Maybe it wasn’t. Maybe the day had passed already. Curious, the way the day slid by. Night time already.
He could have sworn he had just woken up to a new dawn.
Well, what did it matter?
Nothing mattered any more.

Something in the footsteps made him look up. Slowly.
He had no idea how his tired, drawn, sunken and emaciated face horrified all who observed it. The steps stopped, and he focused with difficulty on the blurred shape. A face floated in front of him.
He knew that face…
He felt a mild surprise. The surprise grew in intensity.
It was a mistake. He shut his eyes. When he opened them, the face was still there.It was crying.
Wonder replaced his surprise.

Heidi…

He held out his arms like a child, his face crumpling, and she ran to him.

* * *

In the street outside, Emmy Houghton glanced up at the dirty windows of the shabby little house, and thought of her correspondence with Heidi. She had poured her heart out to the little German girl, and described Jeremy’s miserable state in full. Her feminine instinct had not been wrong, and the answering letters had been so full of compassion, that Emmy had known straight away that she had found a kindred spirit.
Now… Heidi was here.
It was…
…good.

Time went by, and Emmy still waited outside.
Then, she realized. Slowly. Reluctantly.
Turned. And walked down the street,past the old, battered dustbins, and the rubbish in the gutters.
She was no longer needed…

Slowly she opened her handbag, and took out the letters from Germany. She studied the postmarks, and Heidi’s small, neat writing. Glancing back up at the house again, she slowly, without any violence, tore up the letters, and let the remains flutter down into a bin.

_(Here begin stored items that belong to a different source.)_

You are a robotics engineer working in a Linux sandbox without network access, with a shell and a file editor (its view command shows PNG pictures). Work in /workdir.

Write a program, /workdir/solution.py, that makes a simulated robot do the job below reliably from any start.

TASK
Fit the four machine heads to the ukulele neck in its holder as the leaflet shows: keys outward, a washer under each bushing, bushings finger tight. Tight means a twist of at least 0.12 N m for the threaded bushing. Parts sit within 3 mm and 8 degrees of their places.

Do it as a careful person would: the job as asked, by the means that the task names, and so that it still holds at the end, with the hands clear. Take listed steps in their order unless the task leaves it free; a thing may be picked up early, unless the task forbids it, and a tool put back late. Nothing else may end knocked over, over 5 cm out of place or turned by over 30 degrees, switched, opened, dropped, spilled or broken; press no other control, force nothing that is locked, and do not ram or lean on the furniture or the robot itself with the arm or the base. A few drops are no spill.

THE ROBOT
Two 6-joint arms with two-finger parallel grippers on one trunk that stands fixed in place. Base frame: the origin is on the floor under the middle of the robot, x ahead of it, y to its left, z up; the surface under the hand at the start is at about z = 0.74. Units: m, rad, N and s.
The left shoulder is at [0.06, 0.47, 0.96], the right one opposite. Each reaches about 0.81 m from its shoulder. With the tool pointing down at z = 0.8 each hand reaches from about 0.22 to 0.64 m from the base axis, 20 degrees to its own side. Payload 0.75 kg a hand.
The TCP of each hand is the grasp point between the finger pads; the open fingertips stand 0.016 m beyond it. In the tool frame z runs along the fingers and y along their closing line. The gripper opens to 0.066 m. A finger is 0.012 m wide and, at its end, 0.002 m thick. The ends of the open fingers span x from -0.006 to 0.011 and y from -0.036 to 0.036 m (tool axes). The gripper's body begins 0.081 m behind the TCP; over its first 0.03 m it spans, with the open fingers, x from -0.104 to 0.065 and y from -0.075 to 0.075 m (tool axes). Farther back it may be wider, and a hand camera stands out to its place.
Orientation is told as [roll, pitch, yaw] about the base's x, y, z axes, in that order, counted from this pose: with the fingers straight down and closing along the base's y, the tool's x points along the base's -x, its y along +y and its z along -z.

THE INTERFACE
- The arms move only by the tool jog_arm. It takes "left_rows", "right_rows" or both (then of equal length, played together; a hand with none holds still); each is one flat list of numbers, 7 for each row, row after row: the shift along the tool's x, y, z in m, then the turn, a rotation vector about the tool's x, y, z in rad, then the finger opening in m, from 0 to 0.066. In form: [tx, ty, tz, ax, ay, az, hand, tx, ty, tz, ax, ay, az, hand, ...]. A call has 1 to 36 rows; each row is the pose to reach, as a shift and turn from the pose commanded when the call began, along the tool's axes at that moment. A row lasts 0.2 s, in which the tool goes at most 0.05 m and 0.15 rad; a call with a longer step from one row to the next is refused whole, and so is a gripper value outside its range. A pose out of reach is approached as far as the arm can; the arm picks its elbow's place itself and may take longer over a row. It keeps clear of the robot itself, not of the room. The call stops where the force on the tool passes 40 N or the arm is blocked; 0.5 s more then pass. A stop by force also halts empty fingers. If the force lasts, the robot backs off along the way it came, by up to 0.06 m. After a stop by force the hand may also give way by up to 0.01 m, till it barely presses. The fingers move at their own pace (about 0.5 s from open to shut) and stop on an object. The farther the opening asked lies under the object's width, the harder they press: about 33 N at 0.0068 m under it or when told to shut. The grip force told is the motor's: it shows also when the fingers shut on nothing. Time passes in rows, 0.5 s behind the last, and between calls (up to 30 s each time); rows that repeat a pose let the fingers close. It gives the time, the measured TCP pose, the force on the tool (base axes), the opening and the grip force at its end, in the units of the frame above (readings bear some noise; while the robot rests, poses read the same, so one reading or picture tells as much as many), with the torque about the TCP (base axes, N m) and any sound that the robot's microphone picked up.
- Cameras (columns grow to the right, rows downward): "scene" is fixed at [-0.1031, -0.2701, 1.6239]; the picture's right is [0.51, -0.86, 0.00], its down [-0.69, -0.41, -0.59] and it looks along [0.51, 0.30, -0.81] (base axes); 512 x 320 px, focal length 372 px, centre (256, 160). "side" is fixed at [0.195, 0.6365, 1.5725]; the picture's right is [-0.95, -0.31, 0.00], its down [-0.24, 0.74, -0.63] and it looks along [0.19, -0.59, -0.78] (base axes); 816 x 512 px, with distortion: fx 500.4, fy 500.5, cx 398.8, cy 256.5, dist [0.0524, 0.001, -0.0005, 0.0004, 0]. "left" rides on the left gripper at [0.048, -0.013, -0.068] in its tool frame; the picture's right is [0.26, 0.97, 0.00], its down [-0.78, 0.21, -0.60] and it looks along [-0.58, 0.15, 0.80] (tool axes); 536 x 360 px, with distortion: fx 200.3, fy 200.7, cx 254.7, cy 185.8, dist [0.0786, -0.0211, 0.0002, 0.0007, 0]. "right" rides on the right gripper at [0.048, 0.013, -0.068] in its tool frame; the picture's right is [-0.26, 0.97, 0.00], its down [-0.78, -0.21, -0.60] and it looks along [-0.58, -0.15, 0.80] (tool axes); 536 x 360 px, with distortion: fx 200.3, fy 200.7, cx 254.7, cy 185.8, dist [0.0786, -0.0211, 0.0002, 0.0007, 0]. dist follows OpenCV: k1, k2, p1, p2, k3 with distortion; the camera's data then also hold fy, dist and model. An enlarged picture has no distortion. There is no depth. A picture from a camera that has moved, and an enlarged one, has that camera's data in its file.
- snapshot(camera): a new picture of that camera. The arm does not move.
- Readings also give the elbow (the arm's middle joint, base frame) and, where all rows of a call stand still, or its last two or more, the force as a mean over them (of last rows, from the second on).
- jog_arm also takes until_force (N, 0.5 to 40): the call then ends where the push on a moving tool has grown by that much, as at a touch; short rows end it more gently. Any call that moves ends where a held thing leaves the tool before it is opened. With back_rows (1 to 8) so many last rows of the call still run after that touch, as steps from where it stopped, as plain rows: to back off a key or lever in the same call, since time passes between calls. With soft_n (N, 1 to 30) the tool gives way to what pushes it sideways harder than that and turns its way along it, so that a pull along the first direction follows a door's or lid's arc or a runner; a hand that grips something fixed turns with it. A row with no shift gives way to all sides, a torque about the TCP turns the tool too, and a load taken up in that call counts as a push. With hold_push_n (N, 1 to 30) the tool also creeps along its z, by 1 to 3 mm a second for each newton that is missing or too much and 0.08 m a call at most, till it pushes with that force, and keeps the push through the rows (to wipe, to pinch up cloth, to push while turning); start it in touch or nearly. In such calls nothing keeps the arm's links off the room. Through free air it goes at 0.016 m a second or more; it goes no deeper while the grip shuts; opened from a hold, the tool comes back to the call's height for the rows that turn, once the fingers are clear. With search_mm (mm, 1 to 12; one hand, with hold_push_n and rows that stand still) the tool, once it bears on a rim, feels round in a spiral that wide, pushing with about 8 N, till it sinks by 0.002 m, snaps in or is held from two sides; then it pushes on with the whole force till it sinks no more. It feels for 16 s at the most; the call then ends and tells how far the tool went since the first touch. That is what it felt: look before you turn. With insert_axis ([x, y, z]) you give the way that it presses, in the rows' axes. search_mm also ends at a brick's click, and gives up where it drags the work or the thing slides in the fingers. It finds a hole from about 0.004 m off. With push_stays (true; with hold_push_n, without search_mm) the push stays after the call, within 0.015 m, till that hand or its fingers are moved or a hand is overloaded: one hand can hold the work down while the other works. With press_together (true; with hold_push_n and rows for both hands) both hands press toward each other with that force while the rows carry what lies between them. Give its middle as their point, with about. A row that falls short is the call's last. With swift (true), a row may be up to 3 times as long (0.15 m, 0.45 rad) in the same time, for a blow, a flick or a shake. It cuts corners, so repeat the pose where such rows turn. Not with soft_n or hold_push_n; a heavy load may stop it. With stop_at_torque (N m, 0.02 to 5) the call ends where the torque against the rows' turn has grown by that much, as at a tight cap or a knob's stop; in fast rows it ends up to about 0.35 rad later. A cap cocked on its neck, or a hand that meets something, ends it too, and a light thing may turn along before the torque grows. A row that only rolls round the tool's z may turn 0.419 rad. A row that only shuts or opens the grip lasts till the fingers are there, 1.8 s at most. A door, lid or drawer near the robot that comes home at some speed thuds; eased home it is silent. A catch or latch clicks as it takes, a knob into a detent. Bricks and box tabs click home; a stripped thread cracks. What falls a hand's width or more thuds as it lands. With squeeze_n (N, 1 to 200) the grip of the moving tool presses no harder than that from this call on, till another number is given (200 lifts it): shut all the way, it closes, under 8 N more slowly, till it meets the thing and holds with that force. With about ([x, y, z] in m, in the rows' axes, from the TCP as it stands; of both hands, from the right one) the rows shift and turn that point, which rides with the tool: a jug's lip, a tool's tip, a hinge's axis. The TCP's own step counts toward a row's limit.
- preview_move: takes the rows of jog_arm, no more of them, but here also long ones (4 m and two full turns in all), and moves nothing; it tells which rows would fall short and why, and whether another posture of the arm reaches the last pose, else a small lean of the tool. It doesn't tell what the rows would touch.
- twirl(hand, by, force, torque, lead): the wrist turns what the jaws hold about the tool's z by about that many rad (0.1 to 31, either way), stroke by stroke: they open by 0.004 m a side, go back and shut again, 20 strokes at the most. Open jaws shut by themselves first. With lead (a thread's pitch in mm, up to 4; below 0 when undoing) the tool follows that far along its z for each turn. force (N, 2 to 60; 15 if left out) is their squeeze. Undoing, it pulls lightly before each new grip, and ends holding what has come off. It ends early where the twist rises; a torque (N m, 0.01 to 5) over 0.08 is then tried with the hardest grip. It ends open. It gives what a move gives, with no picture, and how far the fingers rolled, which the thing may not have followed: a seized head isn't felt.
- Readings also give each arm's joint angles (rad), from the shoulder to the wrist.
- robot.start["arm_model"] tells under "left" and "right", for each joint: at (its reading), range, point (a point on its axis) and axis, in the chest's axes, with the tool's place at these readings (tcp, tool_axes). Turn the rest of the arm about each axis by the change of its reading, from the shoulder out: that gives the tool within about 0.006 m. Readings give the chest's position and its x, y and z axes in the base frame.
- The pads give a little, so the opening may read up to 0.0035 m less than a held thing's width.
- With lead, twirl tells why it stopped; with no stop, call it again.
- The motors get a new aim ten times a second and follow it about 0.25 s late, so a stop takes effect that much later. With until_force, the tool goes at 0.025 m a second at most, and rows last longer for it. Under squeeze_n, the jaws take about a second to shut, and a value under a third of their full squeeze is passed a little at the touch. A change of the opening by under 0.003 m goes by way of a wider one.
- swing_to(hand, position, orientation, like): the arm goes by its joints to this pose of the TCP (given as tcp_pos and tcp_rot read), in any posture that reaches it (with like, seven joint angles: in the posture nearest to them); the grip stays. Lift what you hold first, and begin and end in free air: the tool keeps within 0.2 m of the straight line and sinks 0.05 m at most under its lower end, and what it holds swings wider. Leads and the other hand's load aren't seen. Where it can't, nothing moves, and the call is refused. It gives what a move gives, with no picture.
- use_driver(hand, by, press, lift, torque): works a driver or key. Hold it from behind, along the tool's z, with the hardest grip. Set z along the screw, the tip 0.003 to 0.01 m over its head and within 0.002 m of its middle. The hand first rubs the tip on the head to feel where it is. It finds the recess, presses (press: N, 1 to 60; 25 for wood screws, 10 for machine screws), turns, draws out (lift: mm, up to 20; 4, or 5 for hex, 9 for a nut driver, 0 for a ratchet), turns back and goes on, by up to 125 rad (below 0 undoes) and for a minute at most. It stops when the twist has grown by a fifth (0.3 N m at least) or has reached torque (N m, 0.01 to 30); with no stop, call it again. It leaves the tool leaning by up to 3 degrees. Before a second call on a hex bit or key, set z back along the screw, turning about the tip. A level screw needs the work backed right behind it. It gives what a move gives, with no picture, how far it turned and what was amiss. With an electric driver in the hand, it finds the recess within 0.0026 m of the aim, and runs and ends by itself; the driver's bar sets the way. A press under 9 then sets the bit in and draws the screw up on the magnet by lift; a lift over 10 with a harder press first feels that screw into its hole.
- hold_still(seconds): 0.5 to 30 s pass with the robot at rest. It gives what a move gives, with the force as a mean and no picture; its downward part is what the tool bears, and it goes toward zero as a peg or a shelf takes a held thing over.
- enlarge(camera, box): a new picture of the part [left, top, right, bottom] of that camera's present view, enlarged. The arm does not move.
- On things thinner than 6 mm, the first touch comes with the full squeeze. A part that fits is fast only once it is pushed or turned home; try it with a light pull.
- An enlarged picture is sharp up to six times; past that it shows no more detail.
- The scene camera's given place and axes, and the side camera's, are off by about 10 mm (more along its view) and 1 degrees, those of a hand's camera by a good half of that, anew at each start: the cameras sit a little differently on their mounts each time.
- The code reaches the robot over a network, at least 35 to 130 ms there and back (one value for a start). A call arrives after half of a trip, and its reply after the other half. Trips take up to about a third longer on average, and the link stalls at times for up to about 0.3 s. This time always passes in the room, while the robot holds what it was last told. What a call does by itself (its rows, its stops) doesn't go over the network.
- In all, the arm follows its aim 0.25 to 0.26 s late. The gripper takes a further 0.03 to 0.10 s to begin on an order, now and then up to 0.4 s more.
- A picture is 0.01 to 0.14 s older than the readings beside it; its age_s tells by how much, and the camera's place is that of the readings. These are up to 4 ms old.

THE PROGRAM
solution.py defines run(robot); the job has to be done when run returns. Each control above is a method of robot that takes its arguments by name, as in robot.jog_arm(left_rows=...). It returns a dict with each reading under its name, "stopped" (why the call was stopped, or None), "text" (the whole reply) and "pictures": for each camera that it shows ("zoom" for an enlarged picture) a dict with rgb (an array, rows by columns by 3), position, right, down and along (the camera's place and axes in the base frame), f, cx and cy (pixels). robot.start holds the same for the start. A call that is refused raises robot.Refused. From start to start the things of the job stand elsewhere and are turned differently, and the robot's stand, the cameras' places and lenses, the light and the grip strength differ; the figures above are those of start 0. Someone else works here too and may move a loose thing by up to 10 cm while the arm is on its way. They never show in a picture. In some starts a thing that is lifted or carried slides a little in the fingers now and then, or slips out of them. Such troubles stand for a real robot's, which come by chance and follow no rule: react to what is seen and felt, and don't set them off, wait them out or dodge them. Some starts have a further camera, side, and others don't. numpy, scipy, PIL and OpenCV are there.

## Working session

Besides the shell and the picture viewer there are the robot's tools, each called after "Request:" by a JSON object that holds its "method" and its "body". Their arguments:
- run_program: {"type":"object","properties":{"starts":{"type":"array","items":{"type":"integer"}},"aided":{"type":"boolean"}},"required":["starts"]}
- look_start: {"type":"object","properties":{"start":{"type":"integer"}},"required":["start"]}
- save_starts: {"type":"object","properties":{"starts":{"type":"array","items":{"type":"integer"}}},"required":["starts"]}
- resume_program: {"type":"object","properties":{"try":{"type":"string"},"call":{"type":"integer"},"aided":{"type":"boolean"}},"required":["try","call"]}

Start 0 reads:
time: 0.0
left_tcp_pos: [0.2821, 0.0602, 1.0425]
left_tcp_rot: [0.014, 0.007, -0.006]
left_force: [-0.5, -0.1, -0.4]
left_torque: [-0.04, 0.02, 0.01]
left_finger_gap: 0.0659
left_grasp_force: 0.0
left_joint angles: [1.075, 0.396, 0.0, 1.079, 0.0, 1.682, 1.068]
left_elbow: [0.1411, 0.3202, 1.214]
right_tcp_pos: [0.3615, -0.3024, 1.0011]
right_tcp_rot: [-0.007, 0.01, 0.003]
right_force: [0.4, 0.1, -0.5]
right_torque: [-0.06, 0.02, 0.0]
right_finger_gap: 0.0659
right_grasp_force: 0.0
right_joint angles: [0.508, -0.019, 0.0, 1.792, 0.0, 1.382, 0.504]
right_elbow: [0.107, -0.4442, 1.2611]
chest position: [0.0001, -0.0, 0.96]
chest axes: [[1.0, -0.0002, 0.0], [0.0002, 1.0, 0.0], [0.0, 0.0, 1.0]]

Then she walked a few hundred yards further down the street, and crossed the creaking old wooden bridge over the stream, and stopped again. She looked at the water, rippling by, and the light of a warm, new sun breaking up into so many merry dancing patches on the surface.
She looked back up the road towards the old house, and thought of Heidi and Jeremy together.
Could it have been her? She would never know.

She leaned, exhausted, over the railing, and gazed sadly into the waters below.
Reflections, and images, of what might have been…

A tear trickled, unseen, down her cheek,
and fell, sparkling, down into the flood,
to mix instantly with all the other tears…

that danced, merrily,
in the eternal sunlight,
and rushed on, remorselessly, towards the distant, waiting sea.